Só existe transgressão onde há lei. Numa sociedade cada vez mais anômica (e anônima) as transgressões tendem a ocorrer cada vez mais apenas dentro de comunidades relativamente fechadas, com rígidos códigos de conduta, entre as quais se destacam, em suas múltiplas variantes, as religiões abraâmicas: judaísmo, cristianismo e Islã. Entre os preceitos dessas religiões, há todo um espaço especial para as regulações do corpo, com uma série de interdições e anátemas. Daí o erotismo, que é a transgressão da sexualidade, quando ela extrapola as funções meramente reprodutivas nas quais os mandamentos tentam amarrá-la. Disse Georges Bataille: “O conhecimento do erotismo e da religião exige uma experiência pessoal, igual e contraditória, da proibição e da transgressão.” E se este erotismo é por acaso um homoerotismo, a transgressão é dupla, sobretudo quando ela se manifesta num contexto de rigor religioso. A abordagem literária desses temas, o do encontro/confronto entre fé e (homo)erotismo, está longe de ser nova, mas não são poucos os perigos que nela se encontram.
O gaúcho Rafael Ban Jacobsen, em seu mais recente romance, Uma leve simetria, não hesita diante desse desafio. O livro trata do amor de dois adolescentes (outra transgressão!): Daniel, o narrador-protagonista, e Pedro, dois membros de uma pequena comunidade judaica numa metrópole não nominada. Daniel é um judeu devoto, freqüentador assíduo das Escrituras e da sinagoga. Pedro, como o seu nome cristão dá a entender, não partilha o mesmo entusiasmo, para desgosto de sua mãe, uma das lideranças da comunidade.

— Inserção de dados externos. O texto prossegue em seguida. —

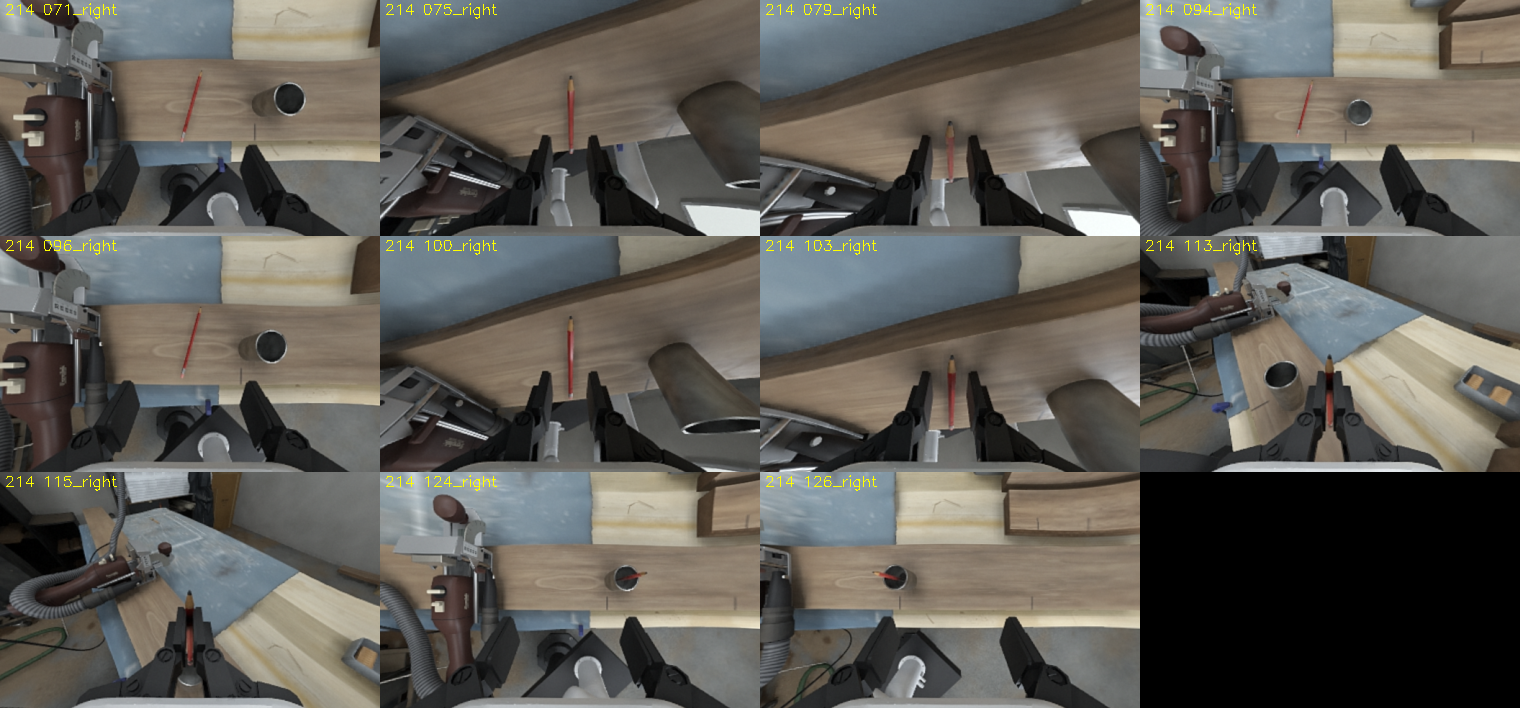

Fugindo aos estereótipos, a história dessa paixão é narrada com uma delicadeza, uma finesse hoje rara na literatura brasileira, onde “transgressão” muitas vezes é confundida com escatologia e brutalismo. Ao contrário, Uma leve simetria é escrito numa linguagem sóbria, equilibrada, não raro poética, mas sem cair nesse gênero pantanoso que é a “prosa poética”. Vejamos um exemplo colhido entre tantos:
Consumi as horas restantes até o amanhecer em passos noctâmbulos pelas ruas fatigadas do gueto. […] A claridade surgiu em rajadas imprecisas, amaciando a rigidez do ébano celeste até, por fim, desmanchá-lo em manhã.
Rafael logra escapar às armadilhas desse empreendimento, fugindo de transformá-lo num libelo ou num panfleto. Afinal, não se faz boa literatura com boas intenções, já dizia Gide. Além disso, seus personagens não são tipos, mas pessoas complexas, “redondas”. Por exemplo: ao final do “caso”, vemos Daniel à frente do conselho da sinagoga. Isto é, ele não se torna nem um “convertido”, pois não renega jamais o seu passado e sua condição, nem um “excomungado”, pois continua engajado em sua comunidade, um dado que pertence tanto à sua constituição identitária quanto à sua história com Pedro. Desse modo, o autor se esquiva de duas saídas demasiado óbvias e fáceis.
Além disso, intercalado no romance, uma outra história é contada, ou melhor, recontada: a história da intensa amizade entre o jovem Davi e Jonatã. Esta história bíblica, cheia de subentendidos, é recriada também com delicadeza e primor, servindo de espelho e contraponto ao drama vivido por Daniel e Pedro.
Todavia, se o entorno temático é judaico, ou melhor, mergulhado na atmosfera étnico-religiosa do judaísmo contemporâneo, com seus ritos, sues costumes e seu jargão (inclusive no final há um glossário), a estrutura da fabulação é grega, isto é, exata e rigorosa como uma tragédia helênica. Podemos inclusive afirmar que a história, dionisíaca, vem contrabalançada não só por uma linguagem elegante, mas por uma estrutura apolínea. E nesta simetria, neste tenso equilíbrio entre interdição e pathos, vertigem e rigor, Uma leve simetria se revela como um ponto alto em nossa recente ficção narrativa.